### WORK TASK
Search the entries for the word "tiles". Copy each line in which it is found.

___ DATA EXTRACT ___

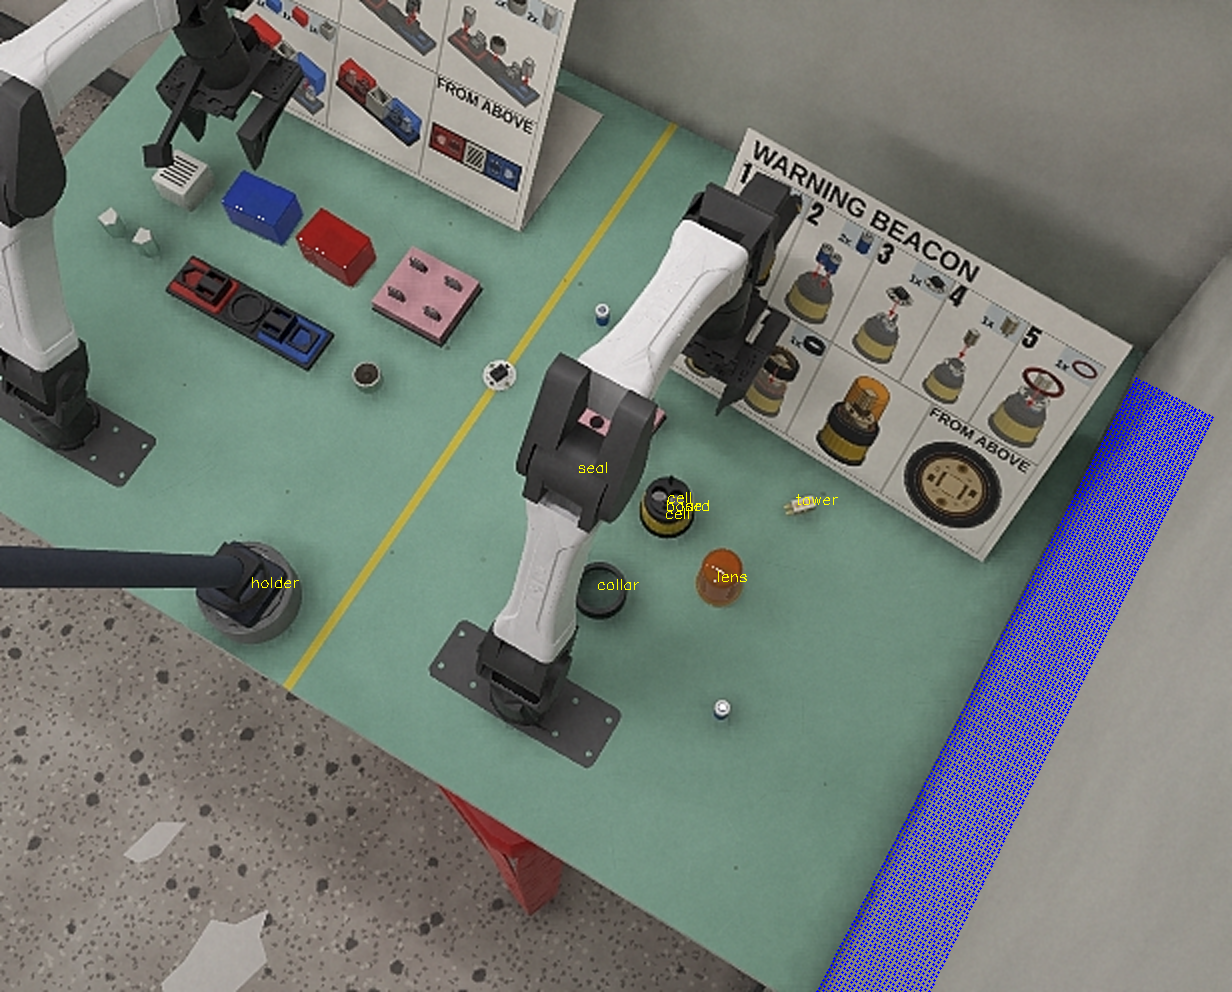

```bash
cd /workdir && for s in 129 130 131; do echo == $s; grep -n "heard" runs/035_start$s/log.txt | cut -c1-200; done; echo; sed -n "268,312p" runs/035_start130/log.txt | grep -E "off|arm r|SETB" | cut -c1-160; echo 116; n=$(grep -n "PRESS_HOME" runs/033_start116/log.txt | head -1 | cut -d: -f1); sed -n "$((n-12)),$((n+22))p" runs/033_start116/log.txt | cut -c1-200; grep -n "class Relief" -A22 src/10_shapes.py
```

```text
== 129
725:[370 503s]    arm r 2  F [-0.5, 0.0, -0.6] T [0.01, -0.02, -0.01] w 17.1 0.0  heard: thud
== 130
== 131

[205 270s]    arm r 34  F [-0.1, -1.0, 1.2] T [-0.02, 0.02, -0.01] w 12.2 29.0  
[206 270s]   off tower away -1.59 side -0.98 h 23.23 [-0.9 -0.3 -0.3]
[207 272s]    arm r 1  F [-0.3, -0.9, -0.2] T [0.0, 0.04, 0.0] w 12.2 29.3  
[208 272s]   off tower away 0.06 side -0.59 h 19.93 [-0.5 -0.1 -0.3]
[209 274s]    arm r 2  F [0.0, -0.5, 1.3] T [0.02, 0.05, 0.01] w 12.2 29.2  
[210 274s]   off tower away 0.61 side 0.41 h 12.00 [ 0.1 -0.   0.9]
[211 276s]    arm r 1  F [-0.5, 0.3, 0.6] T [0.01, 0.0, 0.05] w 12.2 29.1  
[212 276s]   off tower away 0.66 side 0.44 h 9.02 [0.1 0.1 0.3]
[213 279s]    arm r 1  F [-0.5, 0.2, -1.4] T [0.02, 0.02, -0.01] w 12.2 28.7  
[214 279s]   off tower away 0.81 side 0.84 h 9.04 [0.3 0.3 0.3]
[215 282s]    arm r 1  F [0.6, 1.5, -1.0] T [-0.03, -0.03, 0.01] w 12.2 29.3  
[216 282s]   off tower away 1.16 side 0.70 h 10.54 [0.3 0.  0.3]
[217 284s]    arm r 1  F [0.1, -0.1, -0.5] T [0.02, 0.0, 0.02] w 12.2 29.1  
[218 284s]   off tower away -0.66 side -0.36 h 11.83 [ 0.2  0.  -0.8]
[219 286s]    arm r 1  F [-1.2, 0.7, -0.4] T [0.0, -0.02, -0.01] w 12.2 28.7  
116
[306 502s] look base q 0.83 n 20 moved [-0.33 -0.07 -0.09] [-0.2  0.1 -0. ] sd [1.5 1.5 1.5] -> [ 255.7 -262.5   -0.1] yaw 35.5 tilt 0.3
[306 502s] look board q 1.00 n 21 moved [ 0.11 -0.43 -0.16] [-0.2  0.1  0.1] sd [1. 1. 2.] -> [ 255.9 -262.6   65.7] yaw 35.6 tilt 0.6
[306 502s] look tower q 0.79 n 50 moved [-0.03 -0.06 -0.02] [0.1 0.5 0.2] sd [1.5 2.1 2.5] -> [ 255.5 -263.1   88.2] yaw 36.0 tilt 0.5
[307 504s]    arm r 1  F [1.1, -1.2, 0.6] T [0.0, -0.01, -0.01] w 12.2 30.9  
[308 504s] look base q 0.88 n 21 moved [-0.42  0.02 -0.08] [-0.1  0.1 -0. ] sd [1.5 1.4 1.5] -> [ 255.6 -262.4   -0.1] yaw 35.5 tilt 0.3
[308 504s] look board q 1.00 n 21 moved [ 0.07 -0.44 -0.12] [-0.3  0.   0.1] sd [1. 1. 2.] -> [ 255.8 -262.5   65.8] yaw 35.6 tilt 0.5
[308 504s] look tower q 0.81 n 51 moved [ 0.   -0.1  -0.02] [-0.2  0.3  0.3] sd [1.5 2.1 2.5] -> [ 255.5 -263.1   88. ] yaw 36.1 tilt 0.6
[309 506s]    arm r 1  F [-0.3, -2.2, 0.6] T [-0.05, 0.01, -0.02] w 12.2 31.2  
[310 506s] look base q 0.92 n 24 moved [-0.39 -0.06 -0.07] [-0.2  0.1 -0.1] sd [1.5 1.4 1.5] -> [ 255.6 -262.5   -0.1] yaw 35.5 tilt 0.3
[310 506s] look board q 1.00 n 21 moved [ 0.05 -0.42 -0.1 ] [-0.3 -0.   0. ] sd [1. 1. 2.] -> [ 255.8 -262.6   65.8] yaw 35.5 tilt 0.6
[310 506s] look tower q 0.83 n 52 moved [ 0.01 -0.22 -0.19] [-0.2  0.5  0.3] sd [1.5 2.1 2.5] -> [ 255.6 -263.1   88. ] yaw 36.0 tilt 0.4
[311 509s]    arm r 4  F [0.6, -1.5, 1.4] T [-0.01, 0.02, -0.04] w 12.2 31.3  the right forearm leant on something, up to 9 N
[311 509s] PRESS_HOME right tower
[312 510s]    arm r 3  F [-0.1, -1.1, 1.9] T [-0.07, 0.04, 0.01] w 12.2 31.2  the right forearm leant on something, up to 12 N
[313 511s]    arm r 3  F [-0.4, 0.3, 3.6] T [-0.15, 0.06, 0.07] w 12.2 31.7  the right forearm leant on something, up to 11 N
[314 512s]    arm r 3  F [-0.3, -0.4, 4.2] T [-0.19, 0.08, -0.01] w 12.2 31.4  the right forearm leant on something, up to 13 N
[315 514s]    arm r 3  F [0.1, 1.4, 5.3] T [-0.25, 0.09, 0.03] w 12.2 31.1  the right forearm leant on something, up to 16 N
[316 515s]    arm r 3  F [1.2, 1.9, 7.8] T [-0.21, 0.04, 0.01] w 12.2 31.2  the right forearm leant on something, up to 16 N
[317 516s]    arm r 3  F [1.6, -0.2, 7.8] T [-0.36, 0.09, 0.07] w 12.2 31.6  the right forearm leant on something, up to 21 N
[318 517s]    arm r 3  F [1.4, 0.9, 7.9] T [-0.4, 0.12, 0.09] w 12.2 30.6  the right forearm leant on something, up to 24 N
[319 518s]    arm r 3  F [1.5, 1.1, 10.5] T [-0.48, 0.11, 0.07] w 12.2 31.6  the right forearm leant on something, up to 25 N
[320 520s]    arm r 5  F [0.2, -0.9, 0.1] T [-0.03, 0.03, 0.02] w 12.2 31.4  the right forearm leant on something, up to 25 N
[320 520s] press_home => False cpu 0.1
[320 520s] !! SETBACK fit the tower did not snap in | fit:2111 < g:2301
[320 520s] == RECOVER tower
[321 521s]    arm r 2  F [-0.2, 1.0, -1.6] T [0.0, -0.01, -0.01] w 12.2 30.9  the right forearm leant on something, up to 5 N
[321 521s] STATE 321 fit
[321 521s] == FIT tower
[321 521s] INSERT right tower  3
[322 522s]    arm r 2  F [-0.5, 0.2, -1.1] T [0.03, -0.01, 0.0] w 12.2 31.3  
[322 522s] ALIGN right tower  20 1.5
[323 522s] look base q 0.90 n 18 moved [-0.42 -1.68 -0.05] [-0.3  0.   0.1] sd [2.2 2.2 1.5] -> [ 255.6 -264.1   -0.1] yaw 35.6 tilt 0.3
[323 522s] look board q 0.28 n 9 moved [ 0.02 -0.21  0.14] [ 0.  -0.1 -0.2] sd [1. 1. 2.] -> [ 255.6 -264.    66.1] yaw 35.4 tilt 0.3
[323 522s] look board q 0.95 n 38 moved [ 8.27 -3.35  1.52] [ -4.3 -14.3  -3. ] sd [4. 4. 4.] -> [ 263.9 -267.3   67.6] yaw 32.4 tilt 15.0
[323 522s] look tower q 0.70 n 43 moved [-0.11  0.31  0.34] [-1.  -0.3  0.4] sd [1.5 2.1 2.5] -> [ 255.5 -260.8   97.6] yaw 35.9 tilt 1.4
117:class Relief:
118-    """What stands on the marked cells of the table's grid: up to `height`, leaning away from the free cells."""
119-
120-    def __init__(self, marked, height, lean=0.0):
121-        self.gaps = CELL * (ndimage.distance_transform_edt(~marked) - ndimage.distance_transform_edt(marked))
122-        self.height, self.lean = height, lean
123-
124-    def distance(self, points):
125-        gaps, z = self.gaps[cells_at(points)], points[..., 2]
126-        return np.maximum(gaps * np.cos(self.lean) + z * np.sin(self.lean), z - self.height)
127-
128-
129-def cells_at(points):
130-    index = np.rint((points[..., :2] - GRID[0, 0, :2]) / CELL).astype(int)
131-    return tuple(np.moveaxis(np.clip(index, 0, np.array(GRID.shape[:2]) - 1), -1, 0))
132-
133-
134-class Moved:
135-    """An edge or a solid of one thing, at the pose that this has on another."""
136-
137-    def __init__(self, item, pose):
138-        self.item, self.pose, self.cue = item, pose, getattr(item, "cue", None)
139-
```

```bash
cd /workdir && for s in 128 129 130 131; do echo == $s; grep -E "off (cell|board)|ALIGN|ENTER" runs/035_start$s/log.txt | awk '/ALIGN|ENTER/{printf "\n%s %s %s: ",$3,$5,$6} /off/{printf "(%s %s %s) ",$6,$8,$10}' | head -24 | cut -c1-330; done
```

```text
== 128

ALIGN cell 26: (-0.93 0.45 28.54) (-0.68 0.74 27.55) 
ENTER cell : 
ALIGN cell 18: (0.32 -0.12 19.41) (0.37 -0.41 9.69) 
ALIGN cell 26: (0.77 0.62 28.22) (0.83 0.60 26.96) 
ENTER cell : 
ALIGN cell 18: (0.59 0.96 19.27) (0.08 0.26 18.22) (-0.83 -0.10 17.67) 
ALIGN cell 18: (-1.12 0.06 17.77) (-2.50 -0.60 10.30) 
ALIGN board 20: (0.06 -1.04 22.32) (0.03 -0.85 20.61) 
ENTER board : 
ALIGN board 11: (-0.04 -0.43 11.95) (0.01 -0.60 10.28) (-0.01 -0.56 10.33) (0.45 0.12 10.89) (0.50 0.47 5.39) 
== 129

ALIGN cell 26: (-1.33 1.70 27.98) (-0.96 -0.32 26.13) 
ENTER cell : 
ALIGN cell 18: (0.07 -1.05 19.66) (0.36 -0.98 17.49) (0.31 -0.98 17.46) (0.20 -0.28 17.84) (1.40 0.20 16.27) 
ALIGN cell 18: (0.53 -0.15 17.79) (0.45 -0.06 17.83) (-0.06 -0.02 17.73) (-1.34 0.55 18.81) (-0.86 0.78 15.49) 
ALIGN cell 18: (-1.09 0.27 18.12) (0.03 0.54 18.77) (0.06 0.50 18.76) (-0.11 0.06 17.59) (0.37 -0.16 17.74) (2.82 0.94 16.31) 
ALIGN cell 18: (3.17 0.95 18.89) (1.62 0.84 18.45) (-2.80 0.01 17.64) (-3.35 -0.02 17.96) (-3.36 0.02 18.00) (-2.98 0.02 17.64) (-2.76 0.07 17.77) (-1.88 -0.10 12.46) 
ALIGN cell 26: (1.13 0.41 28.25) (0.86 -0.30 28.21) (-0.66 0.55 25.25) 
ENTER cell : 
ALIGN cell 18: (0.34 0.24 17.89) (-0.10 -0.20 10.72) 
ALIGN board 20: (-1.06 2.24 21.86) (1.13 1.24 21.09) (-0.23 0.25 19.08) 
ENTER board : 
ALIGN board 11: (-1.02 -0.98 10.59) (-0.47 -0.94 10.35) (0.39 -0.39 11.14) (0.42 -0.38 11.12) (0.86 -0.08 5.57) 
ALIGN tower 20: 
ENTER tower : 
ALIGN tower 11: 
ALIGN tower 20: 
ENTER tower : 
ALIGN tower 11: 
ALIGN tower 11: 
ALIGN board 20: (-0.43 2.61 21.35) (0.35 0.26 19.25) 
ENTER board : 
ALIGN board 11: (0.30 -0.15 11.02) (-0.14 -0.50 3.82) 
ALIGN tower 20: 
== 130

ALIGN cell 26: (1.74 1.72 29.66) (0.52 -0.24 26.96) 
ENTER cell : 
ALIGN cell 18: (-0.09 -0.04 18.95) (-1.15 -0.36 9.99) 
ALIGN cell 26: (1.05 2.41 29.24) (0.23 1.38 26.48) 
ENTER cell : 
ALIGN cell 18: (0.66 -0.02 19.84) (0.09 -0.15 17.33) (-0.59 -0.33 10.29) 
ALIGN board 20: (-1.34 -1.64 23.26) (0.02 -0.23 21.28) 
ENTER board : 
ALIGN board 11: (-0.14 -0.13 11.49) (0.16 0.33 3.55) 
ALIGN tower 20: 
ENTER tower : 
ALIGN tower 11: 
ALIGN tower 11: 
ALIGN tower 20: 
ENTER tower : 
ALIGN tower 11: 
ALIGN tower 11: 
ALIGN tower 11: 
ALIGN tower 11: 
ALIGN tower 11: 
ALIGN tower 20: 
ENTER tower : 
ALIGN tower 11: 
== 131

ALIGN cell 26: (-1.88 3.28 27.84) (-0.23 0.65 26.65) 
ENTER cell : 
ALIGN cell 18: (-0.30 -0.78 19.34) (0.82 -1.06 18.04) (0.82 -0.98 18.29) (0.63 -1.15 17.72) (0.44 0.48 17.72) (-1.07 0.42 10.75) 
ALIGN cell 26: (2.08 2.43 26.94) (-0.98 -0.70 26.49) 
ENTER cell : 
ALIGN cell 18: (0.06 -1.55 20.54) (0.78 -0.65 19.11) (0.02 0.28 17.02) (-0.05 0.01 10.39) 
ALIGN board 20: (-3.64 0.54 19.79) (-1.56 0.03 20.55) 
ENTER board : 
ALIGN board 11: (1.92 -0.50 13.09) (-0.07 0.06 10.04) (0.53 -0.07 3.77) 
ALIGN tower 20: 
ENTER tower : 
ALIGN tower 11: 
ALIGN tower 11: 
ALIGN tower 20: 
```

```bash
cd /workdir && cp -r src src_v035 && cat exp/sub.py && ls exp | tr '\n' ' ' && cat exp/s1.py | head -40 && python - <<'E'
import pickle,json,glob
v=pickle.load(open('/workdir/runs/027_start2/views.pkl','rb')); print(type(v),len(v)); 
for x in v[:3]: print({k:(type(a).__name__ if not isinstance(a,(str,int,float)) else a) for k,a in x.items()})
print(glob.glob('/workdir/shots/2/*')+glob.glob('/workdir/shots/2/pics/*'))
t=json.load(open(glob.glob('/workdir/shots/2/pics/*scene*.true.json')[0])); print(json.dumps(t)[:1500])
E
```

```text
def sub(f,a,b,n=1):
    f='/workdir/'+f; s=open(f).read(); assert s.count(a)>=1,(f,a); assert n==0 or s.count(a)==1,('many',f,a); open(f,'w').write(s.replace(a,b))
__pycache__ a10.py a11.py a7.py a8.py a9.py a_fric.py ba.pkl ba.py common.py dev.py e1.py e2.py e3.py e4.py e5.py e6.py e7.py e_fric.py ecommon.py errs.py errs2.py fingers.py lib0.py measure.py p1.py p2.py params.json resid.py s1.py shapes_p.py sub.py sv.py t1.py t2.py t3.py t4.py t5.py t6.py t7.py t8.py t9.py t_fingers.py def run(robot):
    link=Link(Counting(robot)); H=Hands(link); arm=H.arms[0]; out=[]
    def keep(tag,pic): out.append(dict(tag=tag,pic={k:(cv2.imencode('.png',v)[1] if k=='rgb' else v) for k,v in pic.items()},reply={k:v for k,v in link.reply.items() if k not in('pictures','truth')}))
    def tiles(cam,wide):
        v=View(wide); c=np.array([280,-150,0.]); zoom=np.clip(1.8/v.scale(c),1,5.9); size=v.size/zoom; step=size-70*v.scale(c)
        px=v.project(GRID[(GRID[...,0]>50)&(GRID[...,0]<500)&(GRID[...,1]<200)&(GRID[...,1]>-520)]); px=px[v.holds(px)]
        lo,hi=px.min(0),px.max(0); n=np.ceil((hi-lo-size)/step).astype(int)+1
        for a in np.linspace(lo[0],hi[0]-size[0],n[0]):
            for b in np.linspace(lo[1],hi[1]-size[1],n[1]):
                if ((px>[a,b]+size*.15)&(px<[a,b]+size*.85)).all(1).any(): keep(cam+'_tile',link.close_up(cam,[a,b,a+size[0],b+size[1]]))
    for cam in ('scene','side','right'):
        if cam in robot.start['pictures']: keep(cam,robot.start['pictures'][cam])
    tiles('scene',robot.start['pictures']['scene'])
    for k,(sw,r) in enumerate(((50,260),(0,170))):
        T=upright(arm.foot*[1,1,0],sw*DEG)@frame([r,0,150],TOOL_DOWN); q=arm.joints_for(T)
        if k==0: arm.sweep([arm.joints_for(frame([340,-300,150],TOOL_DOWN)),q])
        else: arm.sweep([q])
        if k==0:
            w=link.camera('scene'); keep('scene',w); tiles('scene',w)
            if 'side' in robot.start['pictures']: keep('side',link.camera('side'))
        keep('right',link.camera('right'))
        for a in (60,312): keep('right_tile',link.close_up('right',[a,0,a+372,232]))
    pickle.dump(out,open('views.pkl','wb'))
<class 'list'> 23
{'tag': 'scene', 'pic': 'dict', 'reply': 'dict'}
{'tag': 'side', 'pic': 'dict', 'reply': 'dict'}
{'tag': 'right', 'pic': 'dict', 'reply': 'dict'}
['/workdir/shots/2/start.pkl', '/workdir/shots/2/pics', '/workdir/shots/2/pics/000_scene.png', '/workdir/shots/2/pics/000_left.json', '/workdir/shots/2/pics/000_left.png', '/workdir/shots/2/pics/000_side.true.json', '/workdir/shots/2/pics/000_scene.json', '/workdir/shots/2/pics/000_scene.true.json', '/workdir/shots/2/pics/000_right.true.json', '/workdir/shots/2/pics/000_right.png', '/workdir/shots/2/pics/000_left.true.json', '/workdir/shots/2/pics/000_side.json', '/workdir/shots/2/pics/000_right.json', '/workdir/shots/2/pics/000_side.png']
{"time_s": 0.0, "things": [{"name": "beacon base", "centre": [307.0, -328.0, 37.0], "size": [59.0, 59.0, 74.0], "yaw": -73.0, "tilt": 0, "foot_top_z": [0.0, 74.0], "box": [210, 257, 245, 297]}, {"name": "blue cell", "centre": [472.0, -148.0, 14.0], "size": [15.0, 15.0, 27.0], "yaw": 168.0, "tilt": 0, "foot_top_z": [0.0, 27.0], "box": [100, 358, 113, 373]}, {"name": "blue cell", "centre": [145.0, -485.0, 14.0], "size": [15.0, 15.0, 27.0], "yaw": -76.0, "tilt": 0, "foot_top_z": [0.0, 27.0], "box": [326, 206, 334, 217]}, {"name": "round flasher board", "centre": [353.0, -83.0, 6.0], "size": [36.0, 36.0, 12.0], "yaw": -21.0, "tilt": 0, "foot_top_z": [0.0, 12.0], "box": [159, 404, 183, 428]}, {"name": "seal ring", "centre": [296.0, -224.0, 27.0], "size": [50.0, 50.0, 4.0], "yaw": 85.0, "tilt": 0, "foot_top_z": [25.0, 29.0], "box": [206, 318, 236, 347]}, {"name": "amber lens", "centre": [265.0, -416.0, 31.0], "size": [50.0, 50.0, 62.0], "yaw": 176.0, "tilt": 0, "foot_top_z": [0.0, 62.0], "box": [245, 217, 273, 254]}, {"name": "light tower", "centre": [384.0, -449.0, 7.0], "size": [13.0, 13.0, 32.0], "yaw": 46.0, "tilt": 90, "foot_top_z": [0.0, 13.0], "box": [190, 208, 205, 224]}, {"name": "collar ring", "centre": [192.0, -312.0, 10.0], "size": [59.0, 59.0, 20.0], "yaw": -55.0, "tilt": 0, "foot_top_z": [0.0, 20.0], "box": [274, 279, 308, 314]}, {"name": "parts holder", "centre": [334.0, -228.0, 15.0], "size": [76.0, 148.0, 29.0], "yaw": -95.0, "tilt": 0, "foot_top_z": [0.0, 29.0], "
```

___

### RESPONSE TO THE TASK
    def tiles(cam,wide):
    tiles('scene',robot.start['pictures']['scene'])
            w=link.camera('scene'); keep('scene',w); tiles('scene',w)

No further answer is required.